This is the hardest part.

One of my close friends is (still) in a situation that is similar to what you've described, lily dale. For the last year-and-a-half, my ex and I have been horrified at descriptions of our friend's partner's behaviour. She has left, several times, but keeps coming back. I've even spoken to her partner, several times-- it's been excruciating to have to listen to him monologue for 45 minutes straight, asserting and re-asserting how much he "loves" her, and "would never hurt her", and talk about how his behaviour is meant to help her "get out of her rut", and so forth.

When you experience trauma bonds, you can be at a place where you're admitting to yourself, and others, "this person is abusing me", and yet you simultaneously-- and, in fact, as a direct response to the abuse-- have an overwhelming desire for the abusive person to apologize, to improve, for things to normalize.
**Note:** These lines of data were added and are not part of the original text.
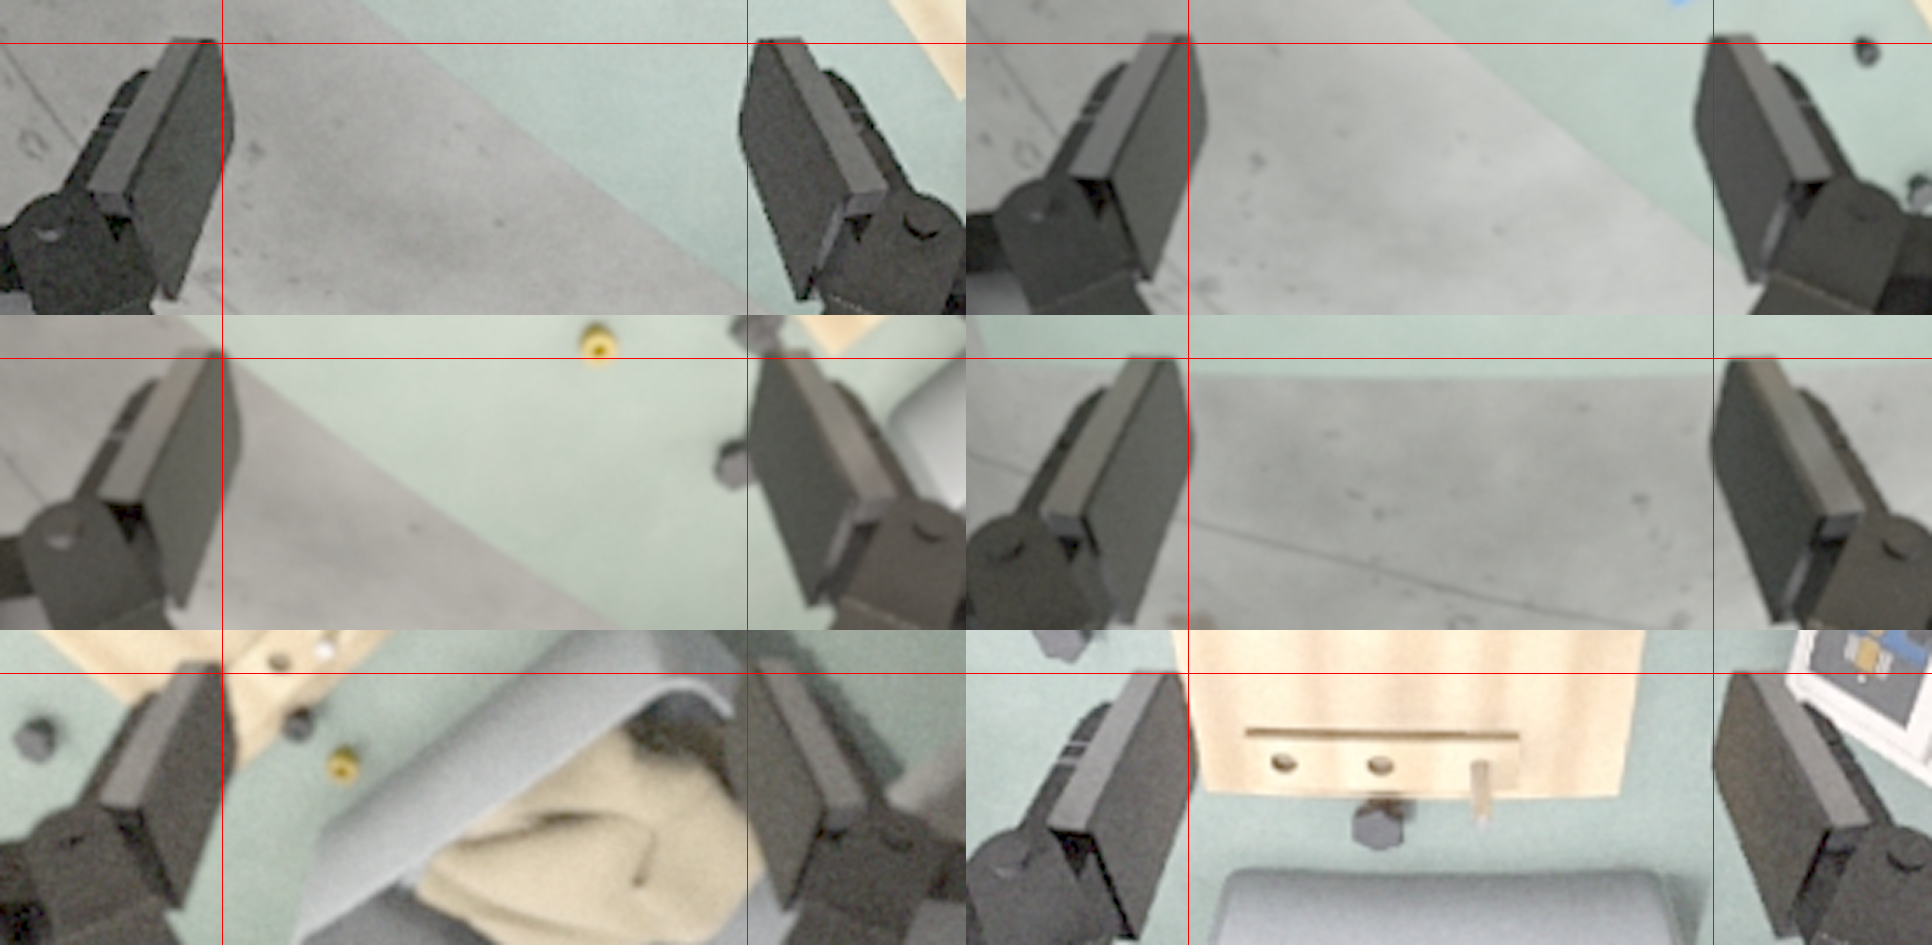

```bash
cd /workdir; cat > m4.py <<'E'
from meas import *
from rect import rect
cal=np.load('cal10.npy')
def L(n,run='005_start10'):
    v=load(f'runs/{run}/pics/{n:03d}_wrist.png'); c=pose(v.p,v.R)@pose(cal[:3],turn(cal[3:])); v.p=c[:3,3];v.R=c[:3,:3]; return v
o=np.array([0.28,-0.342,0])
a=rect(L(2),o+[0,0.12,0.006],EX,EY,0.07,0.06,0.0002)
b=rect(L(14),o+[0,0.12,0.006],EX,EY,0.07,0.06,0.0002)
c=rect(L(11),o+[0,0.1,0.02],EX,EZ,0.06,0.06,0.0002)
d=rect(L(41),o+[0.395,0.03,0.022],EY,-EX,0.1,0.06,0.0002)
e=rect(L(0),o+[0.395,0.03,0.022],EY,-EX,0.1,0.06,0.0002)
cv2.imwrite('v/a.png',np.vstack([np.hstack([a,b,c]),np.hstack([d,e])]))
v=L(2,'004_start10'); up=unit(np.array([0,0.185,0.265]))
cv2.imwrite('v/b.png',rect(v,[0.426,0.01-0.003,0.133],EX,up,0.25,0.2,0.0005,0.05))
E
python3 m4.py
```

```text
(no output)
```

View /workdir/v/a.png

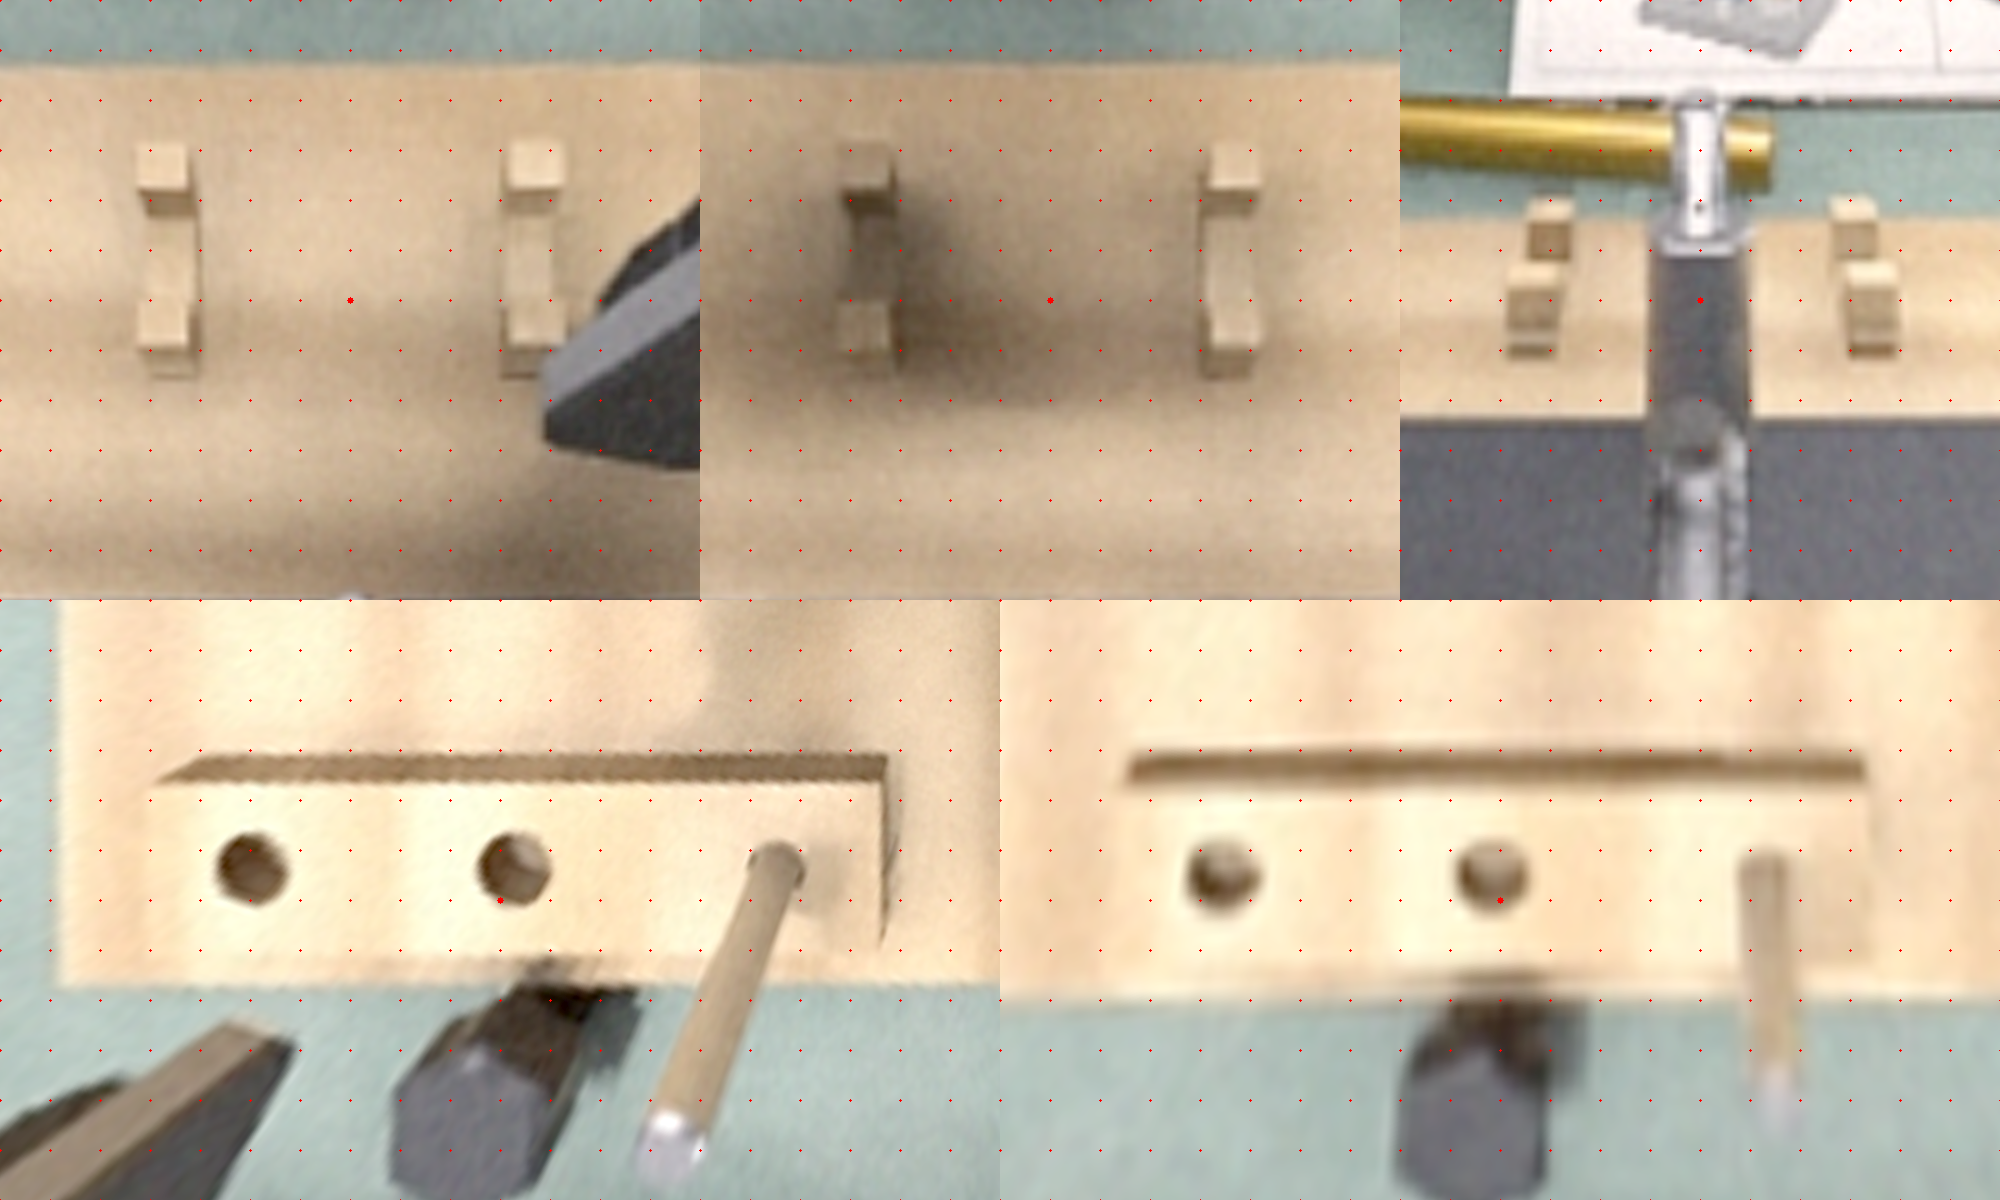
This (along with domestic and economic factors) is what keeps a person in this situation, the addiction to crumbs of normalcy, to apologies (when they're given), to small gestures of kindness that feel oversized.

I don't know how to convince a person to leave a situation such as this, my own efforts have not been successful. My therapist advised me to have the escape resources on hand when she does decide to leave. Also: to "plant seeds of doubt" without fully demonizing her partner. (I cannot attest to the efficacy of the latter.)

My mother, who provides legal representation to abusive individuals, abused individuals, and children, said that the most effective method in her experience is to attempt to persuade the woman to, at the very least, attend women's support groups. That in being a group with other individuals who may be in similar situations may provide clarity to her own situation, and may prepare her mentally to exit.

flamboyant goon tie included, Wednesday, 13 January 2021 23:15 (three years ago) link

Balthazar, so genuinely sorry to hear that. I can't imagine.

kinder, Wednesday, 13 January 2021 23:31 (three years ago) link

Balthazar, I'm so sorry.

Lily Dale, Thursday, 14 January 2021 00:56 (three years ago) link

I talked to her last night and urged her to sit down with her counselor and come up with an escape plan. She's been very reluctant to make a plan, I think mostly because she's not ready to leave, but also because she knows she won't like any of the options for how to escape. I told her that having a plan doesn't mean she has to use it, that she can think of it as an emergency plan to keep herself and her family safe if things escalate and she has to move quickly. I don't think I convinced her but I'll keep working on it. Just posting this so you know I'm taking the danger to her seriously and doing my best to get her to take it seriously as well.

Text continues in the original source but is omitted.